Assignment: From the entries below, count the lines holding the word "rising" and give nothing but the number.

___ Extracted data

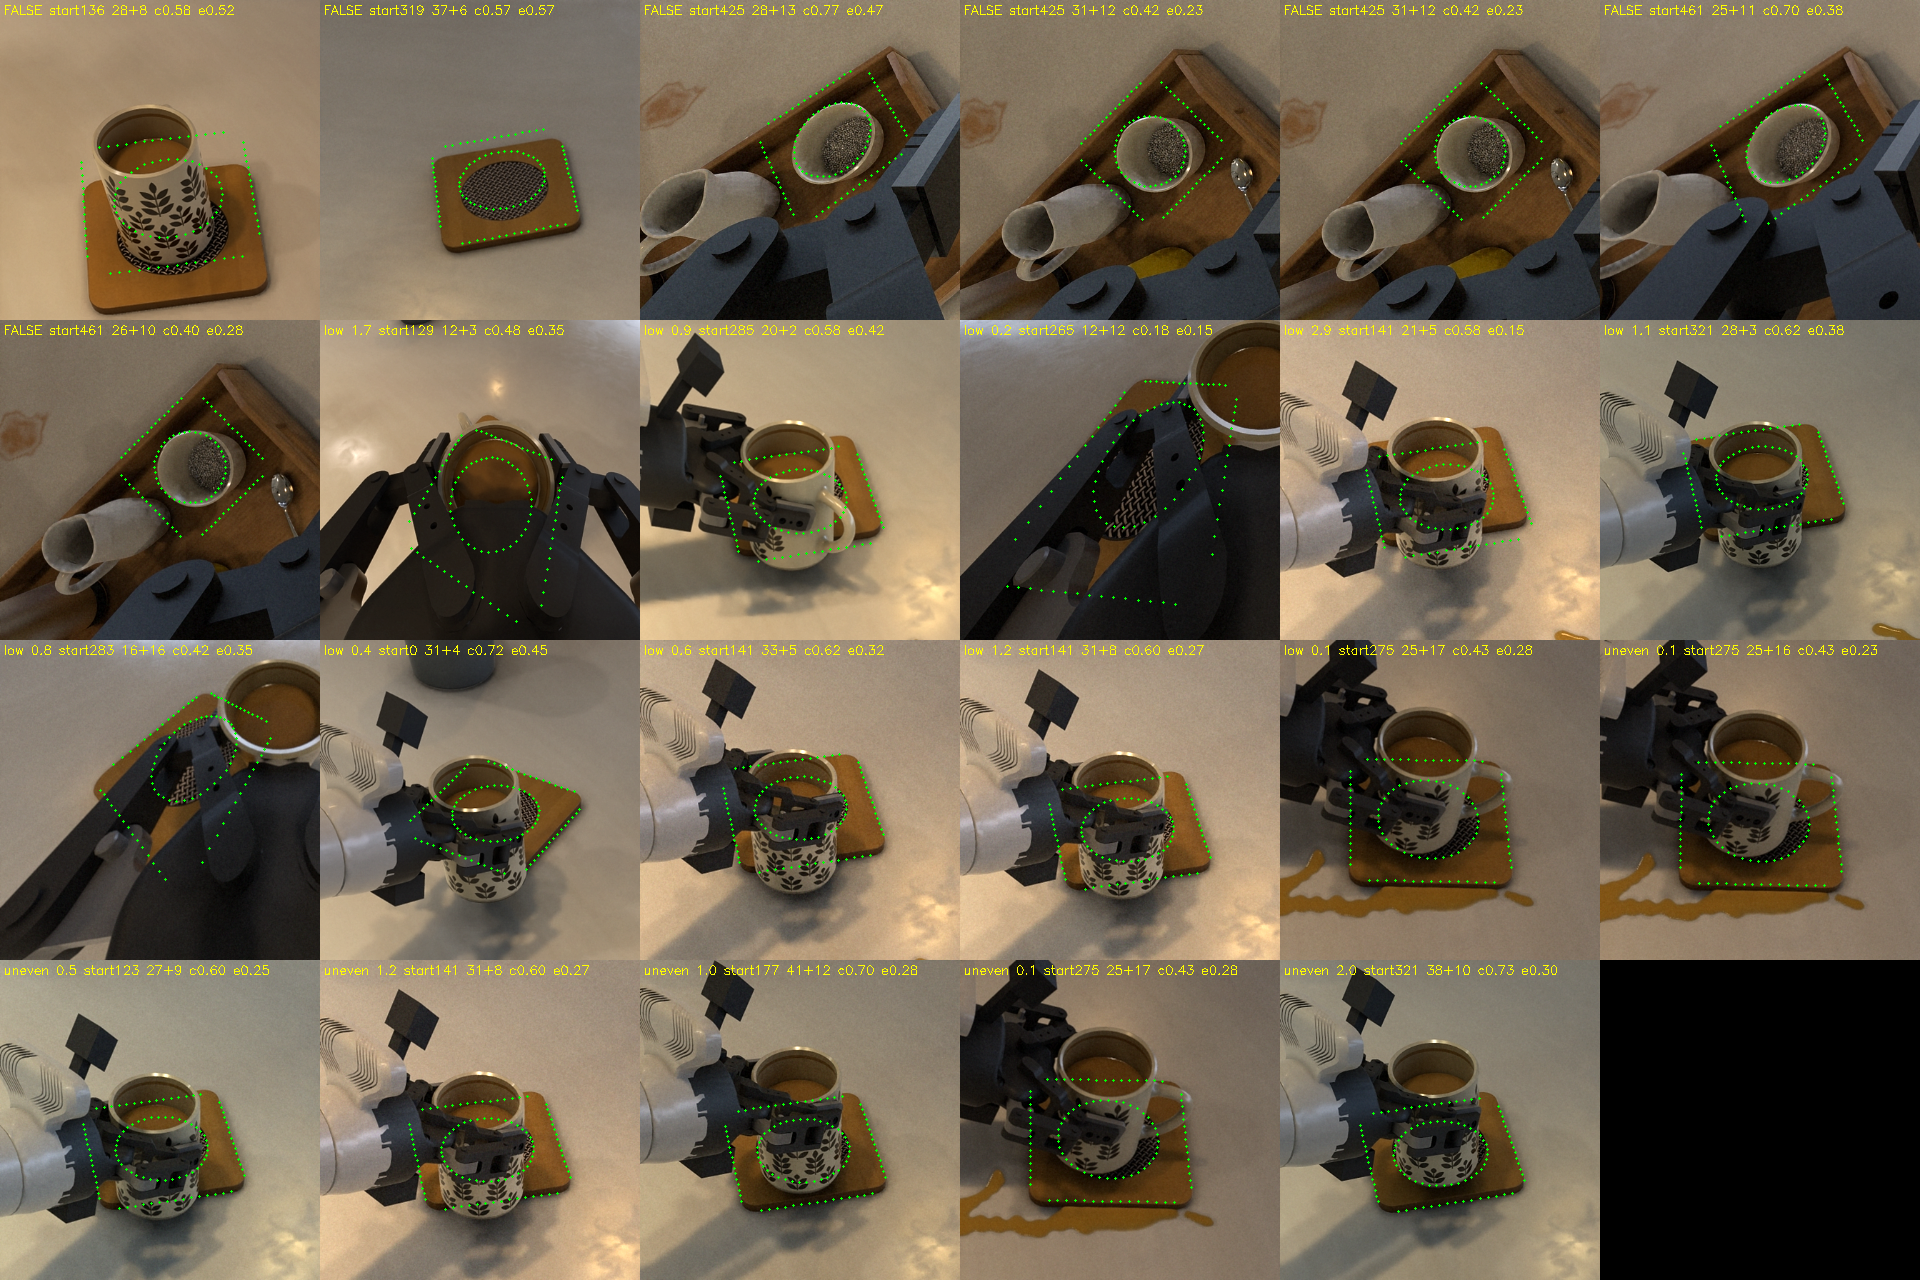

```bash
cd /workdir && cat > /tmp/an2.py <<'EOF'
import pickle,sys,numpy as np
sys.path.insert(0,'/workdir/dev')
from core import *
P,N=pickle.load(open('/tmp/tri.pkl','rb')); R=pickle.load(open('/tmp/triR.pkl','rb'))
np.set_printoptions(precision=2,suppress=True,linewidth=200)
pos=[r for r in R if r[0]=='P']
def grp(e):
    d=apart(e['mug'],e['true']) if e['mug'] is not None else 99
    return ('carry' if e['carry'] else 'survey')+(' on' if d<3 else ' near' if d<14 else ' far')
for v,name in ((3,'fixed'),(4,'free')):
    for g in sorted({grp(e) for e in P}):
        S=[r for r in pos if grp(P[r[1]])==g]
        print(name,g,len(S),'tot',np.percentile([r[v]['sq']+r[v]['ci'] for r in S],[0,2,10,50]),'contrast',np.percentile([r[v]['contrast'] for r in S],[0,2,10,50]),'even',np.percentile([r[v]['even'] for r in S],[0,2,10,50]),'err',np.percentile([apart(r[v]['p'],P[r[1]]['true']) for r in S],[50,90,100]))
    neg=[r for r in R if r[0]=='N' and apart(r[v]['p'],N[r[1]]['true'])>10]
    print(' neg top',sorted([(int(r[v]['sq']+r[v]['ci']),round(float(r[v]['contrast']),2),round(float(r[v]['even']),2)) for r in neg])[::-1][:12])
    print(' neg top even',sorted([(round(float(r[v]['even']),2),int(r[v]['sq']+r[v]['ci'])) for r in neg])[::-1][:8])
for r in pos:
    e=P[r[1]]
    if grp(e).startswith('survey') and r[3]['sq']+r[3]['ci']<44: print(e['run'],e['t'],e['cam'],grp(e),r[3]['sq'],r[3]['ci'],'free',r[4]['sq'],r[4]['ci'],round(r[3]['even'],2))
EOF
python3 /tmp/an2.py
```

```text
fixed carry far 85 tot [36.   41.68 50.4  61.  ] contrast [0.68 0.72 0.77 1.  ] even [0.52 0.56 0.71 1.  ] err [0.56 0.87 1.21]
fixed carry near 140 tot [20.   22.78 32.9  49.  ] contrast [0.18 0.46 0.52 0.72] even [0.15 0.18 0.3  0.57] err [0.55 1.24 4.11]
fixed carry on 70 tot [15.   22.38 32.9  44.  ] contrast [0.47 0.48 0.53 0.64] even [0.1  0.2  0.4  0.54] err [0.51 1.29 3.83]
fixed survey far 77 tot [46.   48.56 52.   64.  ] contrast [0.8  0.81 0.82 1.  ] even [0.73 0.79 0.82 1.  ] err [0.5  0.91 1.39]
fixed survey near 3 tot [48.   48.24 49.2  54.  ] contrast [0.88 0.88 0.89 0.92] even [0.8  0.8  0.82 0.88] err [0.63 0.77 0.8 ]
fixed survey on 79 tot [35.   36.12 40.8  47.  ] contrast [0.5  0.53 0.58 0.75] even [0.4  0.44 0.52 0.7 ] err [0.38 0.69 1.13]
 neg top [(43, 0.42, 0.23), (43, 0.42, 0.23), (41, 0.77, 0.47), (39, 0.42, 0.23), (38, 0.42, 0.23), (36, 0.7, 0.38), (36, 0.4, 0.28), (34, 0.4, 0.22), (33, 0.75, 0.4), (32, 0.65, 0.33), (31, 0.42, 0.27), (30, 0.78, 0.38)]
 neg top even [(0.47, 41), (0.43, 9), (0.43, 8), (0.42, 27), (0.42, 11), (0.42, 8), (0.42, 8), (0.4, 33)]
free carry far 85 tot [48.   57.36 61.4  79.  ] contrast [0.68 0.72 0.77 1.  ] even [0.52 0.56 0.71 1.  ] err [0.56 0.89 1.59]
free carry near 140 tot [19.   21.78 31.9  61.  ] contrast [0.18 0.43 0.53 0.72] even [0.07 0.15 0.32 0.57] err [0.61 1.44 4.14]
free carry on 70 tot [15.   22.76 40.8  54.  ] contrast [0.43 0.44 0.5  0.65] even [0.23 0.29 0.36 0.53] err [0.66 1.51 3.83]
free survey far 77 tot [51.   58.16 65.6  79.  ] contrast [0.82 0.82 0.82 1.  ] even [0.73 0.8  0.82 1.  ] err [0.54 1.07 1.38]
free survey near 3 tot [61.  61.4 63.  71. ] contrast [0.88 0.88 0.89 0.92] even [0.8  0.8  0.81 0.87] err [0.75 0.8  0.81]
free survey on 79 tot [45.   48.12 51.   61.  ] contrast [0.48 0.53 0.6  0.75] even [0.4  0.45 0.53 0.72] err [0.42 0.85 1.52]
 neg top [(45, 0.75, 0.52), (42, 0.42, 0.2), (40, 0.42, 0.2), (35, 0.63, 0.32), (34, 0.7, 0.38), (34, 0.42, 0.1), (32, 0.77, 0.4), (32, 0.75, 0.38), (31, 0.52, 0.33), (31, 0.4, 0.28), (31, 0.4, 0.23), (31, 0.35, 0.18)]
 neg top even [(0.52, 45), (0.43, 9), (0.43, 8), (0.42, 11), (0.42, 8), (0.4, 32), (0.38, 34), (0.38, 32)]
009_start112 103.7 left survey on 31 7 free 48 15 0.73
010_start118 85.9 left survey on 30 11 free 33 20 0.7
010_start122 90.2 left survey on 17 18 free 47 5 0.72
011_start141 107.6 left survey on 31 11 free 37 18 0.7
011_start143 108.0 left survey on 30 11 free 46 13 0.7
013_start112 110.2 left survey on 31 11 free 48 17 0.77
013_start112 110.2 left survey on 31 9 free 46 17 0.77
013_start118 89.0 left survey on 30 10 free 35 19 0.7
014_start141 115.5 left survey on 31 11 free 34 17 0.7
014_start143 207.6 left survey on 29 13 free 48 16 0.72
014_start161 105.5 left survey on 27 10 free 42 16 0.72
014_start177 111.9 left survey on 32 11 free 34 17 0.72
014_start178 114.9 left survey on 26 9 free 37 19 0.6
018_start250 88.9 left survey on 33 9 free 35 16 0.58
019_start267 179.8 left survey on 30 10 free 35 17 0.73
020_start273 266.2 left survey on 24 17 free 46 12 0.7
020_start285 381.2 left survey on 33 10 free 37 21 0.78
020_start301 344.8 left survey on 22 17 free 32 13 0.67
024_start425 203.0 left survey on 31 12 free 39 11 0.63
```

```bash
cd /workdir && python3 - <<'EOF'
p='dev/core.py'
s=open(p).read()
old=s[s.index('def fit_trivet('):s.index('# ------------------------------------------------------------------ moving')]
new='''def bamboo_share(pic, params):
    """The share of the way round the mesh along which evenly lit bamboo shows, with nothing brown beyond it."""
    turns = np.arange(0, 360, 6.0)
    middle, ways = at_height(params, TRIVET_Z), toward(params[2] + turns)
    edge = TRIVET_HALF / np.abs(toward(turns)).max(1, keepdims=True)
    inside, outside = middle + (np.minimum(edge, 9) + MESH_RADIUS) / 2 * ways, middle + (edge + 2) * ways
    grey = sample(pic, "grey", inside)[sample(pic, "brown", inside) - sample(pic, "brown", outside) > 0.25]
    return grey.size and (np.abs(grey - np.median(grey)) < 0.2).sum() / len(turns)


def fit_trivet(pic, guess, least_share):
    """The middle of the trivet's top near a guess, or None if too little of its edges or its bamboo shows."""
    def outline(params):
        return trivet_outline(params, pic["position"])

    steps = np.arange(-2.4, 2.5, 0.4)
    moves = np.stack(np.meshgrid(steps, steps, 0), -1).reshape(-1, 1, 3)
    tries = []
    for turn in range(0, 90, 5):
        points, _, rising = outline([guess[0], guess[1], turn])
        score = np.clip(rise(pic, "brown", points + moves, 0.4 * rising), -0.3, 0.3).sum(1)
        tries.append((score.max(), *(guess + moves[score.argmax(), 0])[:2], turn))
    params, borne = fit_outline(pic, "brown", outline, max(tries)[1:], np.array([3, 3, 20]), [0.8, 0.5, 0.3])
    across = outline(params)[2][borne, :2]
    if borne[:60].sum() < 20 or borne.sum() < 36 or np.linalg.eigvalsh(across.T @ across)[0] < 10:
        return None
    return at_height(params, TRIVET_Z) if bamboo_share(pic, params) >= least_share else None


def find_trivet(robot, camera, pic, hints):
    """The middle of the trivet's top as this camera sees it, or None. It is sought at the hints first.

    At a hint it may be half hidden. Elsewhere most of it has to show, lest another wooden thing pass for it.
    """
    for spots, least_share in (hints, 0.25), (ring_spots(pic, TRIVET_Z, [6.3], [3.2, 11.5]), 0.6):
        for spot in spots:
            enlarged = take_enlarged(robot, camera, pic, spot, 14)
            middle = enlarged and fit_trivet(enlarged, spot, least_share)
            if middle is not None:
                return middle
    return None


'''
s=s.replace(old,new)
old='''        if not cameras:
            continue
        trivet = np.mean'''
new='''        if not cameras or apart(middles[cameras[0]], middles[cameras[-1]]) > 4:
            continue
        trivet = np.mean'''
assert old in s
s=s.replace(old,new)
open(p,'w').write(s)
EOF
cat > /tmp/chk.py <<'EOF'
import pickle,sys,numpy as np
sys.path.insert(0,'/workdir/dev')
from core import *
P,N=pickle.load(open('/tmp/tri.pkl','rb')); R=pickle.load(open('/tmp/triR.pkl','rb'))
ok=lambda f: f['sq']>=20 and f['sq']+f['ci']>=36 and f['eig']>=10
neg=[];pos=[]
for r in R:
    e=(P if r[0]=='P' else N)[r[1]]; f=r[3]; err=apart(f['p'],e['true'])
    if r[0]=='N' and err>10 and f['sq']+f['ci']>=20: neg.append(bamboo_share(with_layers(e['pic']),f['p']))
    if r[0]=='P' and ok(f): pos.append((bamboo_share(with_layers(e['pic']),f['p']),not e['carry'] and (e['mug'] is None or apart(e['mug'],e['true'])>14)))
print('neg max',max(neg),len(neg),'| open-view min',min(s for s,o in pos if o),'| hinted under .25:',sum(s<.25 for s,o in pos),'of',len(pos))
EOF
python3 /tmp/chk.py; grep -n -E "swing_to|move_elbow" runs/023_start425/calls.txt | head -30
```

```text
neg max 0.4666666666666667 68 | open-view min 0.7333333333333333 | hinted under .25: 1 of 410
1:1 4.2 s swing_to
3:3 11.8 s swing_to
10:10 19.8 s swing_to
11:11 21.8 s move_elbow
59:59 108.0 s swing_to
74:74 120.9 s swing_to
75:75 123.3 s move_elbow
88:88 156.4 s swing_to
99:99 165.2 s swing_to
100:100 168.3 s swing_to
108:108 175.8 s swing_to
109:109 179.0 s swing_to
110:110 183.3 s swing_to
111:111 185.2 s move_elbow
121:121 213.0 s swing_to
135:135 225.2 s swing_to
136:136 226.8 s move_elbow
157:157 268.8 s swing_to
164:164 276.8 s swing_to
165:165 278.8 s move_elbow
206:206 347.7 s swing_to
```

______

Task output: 2